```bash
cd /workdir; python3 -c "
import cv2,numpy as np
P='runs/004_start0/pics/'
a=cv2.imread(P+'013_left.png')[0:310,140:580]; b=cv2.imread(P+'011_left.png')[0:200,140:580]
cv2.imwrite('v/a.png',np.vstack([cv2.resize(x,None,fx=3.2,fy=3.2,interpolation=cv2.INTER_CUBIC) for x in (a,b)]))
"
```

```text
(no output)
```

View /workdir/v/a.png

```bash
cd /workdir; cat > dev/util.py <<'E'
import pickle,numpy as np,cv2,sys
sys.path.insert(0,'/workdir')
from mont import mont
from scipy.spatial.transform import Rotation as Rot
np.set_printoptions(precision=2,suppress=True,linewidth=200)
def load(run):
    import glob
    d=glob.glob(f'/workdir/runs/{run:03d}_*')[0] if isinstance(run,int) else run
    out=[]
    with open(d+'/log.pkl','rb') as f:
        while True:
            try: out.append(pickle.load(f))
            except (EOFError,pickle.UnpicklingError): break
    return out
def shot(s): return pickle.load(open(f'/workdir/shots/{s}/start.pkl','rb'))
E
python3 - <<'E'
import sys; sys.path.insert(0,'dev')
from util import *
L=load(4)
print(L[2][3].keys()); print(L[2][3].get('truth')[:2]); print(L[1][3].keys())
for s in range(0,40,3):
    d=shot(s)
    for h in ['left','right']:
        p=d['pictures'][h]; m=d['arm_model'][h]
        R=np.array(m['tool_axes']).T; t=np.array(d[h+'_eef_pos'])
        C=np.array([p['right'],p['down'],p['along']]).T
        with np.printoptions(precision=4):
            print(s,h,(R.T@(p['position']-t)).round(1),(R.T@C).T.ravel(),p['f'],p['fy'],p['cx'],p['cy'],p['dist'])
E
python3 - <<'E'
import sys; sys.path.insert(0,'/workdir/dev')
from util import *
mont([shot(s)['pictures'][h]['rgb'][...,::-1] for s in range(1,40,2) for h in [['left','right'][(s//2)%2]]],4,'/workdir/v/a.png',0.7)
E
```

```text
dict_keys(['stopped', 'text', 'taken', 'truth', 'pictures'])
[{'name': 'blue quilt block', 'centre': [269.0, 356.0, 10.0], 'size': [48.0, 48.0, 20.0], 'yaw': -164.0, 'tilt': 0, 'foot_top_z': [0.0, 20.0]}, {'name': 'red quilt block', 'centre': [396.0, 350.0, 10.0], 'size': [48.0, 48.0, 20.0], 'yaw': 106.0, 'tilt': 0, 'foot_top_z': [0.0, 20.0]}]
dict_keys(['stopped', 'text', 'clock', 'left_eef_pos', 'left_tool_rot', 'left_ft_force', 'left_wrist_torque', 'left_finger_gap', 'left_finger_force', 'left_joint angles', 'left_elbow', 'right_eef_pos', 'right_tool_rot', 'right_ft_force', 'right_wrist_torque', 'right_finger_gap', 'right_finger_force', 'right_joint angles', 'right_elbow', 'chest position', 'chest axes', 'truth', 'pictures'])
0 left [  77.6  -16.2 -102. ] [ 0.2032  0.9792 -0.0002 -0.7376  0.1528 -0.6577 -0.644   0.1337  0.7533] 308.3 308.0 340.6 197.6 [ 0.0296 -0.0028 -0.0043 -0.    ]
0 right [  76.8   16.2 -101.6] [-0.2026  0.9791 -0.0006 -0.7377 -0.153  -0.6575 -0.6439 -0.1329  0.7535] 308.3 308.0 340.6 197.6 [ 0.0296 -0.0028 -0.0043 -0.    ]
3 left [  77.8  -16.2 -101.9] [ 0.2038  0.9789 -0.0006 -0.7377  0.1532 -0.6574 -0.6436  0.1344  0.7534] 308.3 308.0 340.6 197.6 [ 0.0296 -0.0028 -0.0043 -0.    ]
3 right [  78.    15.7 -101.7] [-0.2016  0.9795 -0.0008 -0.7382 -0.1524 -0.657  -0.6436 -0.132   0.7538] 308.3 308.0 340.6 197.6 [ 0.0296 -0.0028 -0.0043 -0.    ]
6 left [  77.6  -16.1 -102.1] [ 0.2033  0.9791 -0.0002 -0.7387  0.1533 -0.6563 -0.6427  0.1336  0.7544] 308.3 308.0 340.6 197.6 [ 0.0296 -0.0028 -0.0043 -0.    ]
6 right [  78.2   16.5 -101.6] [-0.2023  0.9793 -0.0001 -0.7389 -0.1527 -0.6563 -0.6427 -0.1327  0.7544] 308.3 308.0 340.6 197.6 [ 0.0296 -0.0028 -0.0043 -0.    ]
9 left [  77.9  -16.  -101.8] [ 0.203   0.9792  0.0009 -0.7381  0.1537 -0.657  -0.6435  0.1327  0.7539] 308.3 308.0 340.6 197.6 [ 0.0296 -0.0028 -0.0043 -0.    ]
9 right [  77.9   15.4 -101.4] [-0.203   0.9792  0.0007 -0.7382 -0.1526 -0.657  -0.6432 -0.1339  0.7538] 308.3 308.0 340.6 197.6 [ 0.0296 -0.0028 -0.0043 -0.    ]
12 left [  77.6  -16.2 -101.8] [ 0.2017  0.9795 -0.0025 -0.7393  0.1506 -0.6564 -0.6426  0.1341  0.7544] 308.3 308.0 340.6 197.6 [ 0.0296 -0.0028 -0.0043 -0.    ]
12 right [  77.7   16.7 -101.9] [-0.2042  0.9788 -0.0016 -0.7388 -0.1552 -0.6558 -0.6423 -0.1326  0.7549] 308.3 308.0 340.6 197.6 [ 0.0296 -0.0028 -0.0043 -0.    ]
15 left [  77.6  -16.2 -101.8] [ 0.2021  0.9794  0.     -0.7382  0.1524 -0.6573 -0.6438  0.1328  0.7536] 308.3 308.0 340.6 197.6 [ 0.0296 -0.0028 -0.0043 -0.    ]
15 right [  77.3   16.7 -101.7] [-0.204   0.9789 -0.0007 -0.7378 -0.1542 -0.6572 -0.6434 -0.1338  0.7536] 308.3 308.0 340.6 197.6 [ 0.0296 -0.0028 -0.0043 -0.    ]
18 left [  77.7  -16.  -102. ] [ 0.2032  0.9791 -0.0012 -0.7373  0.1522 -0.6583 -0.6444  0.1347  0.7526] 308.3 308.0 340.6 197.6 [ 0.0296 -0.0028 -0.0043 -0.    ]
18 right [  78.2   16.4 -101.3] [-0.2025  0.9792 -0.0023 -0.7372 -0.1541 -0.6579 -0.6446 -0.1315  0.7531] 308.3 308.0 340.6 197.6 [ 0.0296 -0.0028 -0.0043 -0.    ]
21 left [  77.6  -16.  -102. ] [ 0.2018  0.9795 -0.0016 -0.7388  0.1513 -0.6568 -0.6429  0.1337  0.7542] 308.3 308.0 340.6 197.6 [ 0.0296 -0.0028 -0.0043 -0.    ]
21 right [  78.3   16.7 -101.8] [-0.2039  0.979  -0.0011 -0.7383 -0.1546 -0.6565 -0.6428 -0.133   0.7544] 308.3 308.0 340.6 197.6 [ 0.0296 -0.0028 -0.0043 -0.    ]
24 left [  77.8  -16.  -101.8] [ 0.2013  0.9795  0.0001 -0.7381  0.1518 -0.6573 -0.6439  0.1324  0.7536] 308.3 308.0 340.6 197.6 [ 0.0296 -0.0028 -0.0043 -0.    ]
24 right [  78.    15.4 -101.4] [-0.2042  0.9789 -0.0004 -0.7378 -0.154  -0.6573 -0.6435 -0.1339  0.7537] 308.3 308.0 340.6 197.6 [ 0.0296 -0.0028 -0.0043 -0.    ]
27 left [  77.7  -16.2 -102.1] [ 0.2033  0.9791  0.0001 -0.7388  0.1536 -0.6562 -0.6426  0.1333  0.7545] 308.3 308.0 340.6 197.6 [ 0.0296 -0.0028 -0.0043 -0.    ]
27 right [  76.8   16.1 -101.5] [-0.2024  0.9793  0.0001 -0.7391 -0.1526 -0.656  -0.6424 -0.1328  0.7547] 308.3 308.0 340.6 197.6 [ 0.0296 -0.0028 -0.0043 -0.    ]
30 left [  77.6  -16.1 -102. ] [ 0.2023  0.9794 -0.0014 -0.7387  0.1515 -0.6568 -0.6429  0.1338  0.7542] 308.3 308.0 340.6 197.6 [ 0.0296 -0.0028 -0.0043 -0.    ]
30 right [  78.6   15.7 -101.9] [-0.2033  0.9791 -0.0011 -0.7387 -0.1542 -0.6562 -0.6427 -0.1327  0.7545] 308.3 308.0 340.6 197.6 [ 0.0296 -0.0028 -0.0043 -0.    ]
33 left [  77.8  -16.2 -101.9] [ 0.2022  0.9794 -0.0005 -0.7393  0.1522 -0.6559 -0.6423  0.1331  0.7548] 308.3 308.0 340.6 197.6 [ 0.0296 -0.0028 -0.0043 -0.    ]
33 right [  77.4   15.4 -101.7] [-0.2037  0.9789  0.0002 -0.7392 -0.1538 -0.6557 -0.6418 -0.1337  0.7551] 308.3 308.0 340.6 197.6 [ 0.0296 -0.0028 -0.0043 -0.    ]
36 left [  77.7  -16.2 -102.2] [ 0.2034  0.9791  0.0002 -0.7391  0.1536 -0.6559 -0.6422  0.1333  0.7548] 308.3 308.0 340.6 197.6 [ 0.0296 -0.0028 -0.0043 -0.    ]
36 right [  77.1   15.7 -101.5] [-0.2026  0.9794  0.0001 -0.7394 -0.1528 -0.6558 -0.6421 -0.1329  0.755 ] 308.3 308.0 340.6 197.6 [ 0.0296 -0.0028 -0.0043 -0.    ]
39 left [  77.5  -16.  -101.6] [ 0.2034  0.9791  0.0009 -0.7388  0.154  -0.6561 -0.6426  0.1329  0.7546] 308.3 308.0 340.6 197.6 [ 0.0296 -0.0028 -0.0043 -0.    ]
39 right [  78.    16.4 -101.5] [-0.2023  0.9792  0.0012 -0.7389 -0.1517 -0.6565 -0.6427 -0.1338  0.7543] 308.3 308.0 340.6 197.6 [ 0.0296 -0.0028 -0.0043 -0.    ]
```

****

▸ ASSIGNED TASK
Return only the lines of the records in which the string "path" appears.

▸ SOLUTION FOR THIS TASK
sys.path.insert(0,'/workdir')
import sys; sys.path.insert(0,'dev')
import sys; sys.path.insert(0,'/workdir/dev')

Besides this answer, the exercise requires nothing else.